I was deeply moved by the yearrnings of
the Russian poetess. The died man whom she mourns over
is a solitary fighter, who harshly criticizes existing
society. The following is a brief account of her life.
--Hanson

Anna Andreevna Akhmatova (1889-1966)

"Anna Andreevna Akhmatova used poetry to give voice to
the struggles and deepest yearnings of the Russian
people, for whom she remains the greatest of literary
heroines. She has lately come to symbolize for the
world even beyond Russia the power of art to survive
and transcend the terrors of our century."

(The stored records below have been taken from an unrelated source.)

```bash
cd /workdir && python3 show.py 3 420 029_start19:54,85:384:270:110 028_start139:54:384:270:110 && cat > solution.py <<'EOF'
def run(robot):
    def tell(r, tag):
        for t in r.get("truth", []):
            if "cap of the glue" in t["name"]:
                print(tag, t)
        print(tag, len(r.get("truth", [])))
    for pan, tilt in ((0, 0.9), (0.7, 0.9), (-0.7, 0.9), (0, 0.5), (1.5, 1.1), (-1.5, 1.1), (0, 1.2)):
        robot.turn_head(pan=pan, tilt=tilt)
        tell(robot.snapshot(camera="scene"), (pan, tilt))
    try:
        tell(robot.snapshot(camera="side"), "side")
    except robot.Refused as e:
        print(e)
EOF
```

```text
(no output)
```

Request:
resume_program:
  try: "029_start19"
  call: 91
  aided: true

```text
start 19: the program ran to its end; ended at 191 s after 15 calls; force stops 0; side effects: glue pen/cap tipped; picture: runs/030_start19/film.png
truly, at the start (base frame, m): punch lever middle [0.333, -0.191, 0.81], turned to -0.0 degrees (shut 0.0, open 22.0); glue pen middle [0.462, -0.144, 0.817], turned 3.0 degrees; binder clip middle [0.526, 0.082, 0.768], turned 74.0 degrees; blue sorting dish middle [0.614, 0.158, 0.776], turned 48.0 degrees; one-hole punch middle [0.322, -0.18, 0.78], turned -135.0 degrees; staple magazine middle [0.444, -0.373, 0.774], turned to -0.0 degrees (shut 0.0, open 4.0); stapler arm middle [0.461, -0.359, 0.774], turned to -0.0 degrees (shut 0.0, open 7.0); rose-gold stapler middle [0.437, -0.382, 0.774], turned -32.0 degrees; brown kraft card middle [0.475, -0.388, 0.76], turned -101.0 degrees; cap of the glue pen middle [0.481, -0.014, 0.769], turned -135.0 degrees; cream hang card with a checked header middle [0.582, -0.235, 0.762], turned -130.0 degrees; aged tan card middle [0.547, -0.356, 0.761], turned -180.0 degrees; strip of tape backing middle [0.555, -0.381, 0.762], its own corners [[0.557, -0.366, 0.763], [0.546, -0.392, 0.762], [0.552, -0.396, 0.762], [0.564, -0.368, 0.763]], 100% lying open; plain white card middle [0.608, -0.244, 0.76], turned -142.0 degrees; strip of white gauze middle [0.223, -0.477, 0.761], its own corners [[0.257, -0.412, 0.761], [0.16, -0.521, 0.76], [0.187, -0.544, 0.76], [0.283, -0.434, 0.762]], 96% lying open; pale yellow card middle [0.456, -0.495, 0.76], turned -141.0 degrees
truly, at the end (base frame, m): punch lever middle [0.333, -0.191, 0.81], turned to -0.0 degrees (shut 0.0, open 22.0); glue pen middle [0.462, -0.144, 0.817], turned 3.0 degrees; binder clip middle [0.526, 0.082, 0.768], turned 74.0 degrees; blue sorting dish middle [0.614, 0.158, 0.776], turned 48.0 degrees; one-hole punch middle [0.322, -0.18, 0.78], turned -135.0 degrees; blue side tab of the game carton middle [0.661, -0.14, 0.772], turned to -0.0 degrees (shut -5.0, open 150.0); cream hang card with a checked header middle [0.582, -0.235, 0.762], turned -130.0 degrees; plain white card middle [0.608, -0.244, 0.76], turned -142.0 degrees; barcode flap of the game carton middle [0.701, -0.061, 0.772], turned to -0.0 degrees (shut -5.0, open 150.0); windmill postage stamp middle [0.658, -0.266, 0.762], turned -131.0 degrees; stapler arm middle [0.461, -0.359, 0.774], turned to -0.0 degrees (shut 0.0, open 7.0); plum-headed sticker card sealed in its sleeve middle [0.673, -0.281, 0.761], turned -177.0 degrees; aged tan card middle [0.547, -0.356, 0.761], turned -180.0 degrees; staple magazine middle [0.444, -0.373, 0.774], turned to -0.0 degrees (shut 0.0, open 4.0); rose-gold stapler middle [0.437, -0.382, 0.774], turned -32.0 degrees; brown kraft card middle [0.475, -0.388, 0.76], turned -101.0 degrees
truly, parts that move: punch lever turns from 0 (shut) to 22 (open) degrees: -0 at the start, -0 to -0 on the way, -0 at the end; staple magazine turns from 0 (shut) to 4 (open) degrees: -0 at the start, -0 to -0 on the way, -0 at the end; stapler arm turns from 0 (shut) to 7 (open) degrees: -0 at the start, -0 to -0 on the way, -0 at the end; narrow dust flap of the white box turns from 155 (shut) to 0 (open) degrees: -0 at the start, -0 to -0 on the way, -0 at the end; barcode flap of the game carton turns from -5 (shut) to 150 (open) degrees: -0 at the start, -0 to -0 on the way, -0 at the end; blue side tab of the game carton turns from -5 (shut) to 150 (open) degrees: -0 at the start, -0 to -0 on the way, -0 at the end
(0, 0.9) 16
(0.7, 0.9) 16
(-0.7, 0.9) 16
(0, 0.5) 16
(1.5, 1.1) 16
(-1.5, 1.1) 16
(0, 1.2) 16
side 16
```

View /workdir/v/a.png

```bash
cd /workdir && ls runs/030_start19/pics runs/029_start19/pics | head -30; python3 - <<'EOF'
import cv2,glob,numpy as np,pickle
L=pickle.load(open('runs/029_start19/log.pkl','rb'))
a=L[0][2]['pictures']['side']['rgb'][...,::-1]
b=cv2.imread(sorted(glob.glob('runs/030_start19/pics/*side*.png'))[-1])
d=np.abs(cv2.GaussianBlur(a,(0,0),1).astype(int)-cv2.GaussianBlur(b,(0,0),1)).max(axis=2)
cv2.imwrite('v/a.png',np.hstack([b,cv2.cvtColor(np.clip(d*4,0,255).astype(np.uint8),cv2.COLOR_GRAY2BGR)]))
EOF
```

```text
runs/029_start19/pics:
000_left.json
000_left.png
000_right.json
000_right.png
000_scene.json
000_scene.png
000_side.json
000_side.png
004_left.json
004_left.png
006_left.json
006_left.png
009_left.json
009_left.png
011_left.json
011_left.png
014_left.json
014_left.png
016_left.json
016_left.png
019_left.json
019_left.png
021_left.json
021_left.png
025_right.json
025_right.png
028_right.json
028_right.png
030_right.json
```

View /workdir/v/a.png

Judith Hemschemeyer, A Stranger to Heaven and Earth


Translated by Stanley Kunitz and Max Hayward

Read by Stanley Kunitz

Here is my gift, not roses on your grave,
not sticks of burning incense.
You lived aloof, maintaining to the end
your magnificent disdain.
You drank wine, and told the wittiest jokes,
and suffocated inside stifling walls.
Alone you let the terrible stranger in,
and stayed with her alone.

Now you're gone, and nobody says a word
about your troubled and exalted life.
Only my voice, like a flute, will mourn
at your dumb funeral feast.
Oh, who would have dared believe that half-crazed I,
I, sick with grief for the buried past,
I, smoldering on a slow fire,
having lost everything and forgotten all,
would be fated to commemorate a man
so full of strength and will and bright inventions,
who only yesterday it seems, chatted with me,
hiding the tremor of his mortal pain.